2019 erlitt unsere älteste Tochter einen septischen Schock, den sie nur wie durch ein Wunder überlebte. Durch eine schwere Komplikation, das Waterhouse-Friederichsen-Syndrom, starben ihre beiden Füße ab und mussten in der Folge amputiert werden. Sie war zu der Zeit 24 Jahre alt und gerade in den Startlöchern in eine neue berufliche Zukunft.
Seit 2015 sind wir Pflegefamilie. Erst für Bereitschaftspflege, seit 2016 dann für Dauerpflege. 2020 zog ein zweites Pflegekind bei uns ein.
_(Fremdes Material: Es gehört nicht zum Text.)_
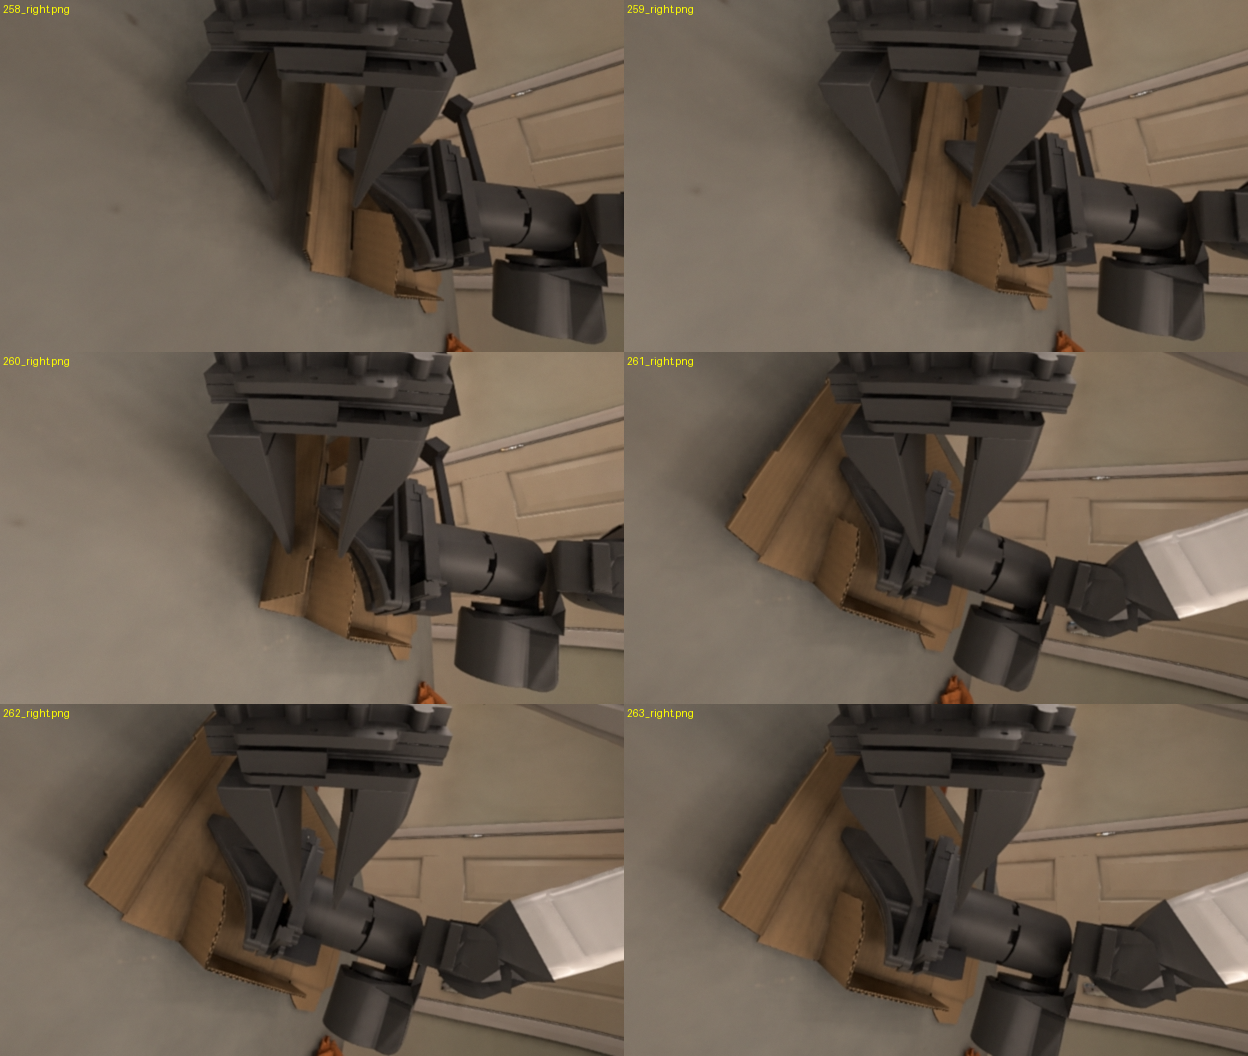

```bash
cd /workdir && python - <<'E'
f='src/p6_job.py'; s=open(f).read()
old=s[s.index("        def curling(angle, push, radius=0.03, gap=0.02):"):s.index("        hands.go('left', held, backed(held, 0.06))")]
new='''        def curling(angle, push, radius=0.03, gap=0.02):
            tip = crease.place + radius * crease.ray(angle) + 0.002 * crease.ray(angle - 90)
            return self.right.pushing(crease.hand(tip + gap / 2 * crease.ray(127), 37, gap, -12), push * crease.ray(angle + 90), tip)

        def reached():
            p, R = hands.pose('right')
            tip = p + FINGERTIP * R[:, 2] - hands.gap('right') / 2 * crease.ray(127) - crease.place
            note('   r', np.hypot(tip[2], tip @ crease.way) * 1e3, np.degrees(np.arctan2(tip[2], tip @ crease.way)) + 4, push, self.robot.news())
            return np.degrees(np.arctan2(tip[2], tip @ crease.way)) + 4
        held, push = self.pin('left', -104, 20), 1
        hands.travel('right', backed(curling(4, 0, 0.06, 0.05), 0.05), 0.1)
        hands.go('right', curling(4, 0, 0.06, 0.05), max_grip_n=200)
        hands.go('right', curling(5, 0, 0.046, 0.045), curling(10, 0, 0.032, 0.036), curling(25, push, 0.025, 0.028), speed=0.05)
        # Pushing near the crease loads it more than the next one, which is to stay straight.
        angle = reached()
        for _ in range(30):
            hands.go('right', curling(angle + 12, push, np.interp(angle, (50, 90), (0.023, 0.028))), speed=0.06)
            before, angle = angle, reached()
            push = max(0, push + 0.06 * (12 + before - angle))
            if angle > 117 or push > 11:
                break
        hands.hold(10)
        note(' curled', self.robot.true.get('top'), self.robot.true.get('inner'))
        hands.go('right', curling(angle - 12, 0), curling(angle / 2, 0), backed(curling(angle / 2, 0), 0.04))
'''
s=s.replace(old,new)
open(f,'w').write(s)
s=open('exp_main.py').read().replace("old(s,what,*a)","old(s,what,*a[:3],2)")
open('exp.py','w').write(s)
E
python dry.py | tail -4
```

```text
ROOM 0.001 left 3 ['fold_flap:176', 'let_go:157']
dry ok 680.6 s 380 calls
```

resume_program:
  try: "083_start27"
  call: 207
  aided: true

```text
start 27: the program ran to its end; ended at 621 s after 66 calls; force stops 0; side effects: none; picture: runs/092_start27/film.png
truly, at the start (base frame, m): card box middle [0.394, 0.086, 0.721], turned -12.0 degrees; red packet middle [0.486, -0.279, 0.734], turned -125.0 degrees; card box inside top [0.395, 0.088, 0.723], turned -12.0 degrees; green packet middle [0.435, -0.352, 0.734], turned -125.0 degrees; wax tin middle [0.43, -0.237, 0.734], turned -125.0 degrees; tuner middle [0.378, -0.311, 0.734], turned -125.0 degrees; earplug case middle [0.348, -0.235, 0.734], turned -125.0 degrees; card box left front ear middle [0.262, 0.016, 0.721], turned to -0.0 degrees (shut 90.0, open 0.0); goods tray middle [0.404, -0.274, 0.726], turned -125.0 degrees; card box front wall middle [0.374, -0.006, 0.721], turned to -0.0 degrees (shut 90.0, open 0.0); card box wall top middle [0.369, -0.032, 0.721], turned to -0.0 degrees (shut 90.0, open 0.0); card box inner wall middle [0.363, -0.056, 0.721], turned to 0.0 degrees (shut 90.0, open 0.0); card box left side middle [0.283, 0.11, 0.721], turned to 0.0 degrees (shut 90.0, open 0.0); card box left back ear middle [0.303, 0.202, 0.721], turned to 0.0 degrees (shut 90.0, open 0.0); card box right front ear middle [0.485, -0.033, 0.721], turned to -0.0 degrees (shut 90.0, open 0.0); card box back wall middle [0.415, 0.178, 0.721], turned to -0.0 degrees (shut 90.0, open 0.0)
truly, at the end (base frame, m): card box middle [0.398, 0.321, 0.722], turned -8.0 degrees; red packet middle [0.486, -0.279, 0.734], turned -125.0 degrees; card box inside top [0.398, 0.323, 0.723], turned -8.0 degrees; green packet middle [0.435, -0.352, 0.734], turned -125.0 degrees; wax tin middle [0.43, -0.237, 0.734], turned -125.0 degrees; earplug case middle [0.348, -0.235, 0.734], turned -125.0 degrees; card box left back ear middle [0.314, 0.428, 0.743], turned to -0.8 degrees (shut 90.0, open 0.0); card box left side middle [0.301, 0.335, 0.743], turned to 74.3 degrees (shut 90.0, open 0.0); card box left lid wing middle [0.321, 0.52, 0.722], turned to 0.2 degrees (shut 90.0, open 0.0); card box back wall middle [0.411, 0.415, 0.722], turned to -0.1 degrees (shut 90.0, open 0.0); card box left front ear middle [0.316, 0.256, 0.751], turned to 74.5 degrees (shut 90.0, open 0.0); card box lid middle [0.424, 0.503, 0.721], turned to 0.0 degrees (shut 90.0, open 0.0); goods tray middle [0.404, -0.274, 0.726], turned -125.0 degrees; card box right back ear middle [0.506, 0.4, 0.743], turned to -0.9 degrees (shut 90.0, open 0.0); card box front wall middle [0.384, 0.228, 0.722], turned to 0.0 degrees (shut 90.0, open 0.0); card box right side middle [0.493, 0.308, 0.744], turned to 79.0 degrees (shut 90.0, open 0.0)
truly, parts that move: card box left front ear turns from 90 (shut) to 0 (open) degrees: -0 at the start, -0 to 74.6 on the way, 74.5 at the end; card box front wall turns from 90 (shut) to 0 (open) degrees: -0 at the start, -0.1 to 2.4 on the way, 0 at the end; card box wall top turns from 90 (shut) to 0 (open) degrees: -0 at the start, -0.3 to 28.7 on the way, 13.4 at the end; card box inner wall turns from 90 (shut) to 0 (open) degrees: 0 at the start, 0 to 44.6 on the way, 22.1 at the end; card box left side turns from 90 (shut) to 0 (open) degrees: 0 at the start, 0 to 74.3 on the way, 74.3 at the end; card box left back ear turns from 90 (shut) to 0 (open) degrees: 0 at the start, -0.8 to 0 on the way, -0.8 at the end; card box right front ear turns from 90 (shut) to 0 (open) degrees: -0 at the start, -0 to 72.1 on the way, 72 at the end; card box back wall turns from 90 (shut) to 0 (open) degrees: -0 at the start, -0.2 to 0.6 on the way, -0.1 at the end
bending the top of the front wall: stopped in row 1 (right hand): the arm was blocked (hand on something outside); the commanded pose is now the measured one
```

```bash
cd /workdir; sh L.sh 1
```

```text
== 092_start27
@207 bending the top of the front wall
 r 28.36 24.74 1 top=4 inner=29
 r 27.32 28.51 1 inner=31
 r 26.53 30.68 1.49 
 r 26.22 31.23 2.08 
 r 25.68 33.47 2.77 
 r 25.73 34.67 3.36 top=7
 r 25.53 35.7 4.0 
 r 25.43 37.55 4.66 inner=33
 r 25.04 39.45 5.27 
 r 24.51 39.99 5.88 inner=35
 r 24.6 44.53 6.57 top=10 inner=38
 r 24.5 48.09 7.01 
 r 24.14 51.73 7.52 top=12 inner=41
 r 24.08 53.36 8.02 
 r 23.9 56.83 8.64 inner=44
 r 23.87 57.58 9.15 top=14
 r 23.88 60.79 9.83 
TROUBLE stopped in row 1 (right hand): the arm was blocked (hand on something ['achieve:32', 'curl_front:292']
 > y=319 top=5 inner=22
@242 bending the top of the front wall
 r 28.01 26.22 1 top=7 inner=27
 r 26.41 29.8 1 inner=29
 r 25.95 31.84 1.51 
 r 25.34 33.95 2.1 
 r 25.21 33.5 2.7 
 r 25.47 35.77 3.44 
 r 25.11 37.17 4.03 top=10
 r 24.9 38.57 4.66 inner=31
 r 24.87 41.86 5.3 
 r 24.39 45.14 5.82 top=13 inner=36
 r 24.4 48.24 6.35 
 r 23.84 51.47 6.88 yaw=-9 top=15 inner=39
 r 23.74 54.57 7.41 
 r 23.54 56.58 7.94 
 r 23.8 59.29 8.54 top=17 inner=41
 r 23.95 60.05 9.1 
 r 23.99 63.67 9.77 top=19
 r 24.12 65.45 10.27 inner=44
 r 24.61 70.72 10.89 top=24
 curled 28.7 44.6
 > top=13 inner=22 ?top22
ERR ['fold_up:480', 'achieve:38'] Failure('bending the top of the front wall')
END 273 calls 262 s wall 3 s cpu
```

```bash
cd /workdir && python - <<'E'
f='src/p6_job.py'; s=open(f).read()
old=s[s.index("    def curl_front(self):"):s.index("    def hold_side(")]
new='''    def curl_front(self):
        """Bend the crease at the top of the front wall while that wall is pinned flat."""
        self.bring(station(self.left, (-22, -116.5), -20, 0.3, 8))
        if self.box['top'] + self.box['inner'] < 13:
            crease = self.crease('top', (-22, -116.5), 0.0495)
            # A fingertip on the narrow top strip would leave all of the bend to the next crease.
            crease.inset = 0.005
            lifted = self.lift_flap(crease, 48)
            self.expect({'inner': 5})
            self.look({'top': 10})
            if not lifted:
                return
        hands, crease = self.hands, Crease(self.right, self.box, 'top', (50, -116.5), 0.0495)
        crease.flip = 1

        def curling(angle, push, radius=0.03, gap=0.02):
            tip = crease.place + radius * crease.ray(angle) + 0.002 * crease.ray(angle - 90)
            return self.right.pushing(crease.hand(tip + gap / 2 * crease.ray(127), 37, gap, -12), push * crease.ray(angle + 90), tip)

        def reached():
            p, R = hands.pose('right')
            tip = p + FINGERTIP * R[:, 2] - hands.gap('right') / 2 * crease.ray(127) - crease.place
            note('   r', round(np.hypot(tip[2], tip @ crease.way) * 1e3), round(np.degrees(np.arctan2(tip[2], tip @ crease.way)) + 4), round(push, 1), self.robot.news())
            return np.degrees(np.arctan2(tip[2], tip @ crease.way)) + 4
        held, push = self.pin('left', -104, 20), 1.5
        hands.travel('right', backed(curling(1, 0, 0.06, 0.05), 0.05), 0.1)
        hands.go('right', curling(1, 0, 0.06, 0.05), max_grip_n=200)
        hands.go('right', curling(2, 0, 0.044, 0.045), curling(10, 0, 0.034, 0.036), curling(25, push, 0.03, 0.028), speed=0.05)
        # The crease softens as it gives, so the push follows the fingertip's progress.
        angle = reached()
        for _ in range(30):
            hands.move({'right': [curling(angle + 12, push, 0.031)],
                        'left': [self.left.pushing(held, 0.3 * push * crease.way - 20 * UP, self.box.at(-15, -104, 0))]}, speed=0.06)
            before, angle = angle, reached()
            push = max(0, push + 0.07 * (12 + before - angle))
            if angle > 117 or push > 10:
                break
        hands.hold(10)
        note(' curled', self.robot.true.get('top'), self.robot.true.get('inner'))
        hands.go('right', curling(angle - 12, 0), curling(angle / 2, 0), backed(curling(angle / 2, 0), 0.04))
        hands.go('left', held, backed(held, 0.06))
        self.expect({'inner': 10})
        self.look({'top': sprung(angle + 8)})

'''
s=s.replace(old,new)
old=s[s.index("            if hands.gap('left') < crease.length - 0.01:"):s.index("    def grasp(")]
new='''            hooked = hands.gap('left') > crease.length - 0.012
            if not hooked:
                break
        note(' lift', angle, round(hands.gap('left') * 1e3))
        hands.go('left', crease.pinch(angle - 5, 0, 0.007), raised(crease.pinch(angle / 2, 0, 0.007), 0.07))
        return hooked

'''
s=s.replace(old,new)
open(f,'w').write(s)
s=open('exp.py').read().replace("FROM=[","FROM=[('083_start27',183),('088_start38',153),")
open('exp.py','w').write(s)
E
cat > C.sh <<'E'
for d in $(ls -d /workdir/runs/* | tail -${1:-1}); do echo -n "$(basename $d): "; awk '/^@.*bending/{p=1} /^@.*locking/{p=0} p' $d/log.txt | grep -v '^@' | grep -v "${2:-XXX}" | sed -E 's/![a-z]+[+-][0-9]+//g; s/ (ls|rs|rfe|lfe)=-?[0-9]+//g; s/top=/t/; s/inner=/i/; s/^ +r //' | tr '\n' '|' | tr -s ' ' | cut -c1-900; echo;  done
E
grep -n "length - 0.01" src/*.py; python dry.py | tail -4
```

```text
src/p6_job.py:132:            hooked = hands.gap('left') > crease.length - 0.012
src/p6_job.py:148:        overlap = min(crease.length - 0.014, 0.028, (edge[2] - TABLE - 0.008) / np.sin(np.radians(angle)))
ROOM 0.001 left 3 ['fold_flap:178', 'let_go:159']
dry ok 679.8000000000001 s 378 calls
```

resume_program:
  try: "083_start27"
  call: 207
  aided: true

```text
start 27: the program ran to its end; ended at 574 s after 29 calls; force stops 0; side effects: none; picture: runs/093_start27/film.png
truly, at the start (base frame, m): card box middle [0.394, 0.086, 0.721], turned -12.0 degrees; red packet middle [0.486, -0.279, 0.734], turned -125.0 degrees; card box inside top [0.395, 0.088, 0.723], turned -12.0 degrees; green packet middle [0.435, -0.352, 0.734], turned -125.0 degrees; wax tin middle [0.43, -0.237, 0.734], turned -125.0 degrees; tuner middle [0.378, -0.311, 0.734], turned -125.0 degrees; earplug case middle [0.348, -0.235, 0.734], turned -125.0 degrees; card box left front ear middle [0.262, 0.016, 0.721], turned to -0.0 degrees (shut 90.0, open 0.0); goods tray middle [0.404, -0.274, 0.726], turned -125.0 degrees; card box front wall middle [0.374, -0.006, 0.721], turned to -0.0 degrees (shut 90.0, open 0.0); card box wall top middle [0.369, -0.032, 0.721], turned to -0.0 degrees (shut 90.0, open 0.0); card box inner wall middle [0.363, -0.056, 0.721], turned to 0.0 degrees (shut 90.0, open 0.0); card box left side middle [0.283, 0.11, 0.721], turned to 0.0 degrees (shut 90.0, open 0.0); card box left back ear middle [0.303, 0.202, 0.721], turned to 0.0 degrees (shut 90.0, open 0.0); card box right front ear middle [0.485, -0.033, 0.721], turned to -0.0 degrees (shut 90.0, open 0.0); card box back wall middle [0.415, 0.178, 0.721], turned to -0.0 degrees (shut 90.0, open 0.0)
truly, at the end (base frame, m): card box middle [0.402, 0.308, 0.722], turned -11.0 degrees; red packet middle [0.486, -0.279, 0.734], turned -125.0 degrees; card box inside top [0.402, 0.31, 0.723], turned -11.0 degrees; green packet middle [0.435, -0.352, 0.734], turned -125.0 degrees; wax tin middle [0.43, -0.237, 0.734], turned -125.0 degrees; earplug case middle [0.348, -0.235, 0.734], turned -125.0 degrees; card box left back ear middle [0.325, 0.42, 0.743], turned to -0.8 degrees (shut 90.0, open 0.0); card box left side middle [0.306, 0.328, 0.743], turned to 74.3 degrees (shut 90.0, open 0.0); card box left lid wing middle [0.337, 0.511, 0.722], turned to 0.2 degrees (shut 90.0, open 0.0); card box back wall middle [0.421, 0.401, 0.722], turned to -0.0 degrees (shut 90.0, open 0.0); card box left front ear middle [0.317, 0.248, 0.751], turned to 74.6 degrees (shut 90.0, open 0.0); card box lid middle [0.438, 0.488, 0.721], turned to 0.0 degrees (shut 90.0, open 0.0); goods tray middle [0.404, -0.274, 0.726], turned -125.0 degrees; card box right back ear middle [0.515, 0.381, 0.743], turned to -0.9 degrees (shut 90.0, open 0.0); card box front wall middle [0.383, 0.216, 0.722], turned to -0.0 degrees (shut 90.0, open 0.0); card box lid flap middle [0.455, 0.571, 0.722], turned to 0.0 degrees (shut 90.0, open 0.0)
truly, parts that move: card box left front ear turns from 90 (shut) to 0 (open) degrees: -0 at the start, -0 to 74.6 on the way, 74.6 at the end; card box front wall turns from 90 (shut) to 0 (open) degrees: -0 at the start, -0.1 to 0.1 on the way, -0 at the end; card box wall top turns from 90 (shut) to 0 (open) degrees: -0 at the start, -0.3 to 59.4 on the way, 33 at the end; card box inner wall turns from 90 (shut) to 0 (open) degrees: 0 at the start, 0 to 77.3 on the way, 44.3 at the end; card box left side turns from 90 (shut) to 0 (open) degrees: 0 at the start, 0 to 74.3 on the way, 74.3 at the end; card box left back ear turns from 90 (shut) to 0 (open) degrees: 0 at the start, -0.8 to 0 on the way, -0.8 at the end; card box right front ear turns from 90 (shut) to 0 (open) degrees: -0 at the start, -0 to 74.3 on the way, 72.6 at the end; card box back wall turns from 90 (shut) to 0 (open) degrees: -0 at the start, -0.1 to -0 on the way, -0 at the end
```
Gleichzeitig begann Rainer seine dreijährige Ausbildung zum Erzieher. Diese Umorientierung war für ihn und für uns alle eine große Herausforderung: plötzlich wieder Schüler und damit Lernender zu sein, gleichzeitig aber auch im Berufsleben mit Schichtarbeit zu stehen – das bedeutete nicht nur für Rainer eine komplette Neustrukturierung des Alltags. Lernzeiten mussten etabliert und unsere Termine seinem Stunden- und Dienstplan angepasst werden. Ich fühlte mich wie an ganz kurzer Leine. Zudem stand ich mit den beiden Jungs oft mutterseelenalleine da, was mich, besonders zu den Zubettgehzeiten, häufig an die Grenzen meiner Belastbarkeit brachte. Mit Unterstützung des Jugendamtes und zweier „Babysitter“ gelang es mir, zu überleben und mir zwischendurch kleine Oasen zu schaffen, in denen ich Kraft tanken konnte.
Wie du siehst, waren die letzten zehn Familienjahre alles andere als öde. Im Gegenteil, nie zuvor war ich so am Ende meiner Kräfte und meiner Weisheit und noch nie war ich derart mit mir selbst konfrontiert, wie in dieser Zeit. Wenn ich ein Resümee aus all diesen Jahren ziehe, dann folgendes: Die Herausforderungen mit unseren eigenen Kindern waren wohl die Vorbereitung auf die Zeit mit den Pflegekindern.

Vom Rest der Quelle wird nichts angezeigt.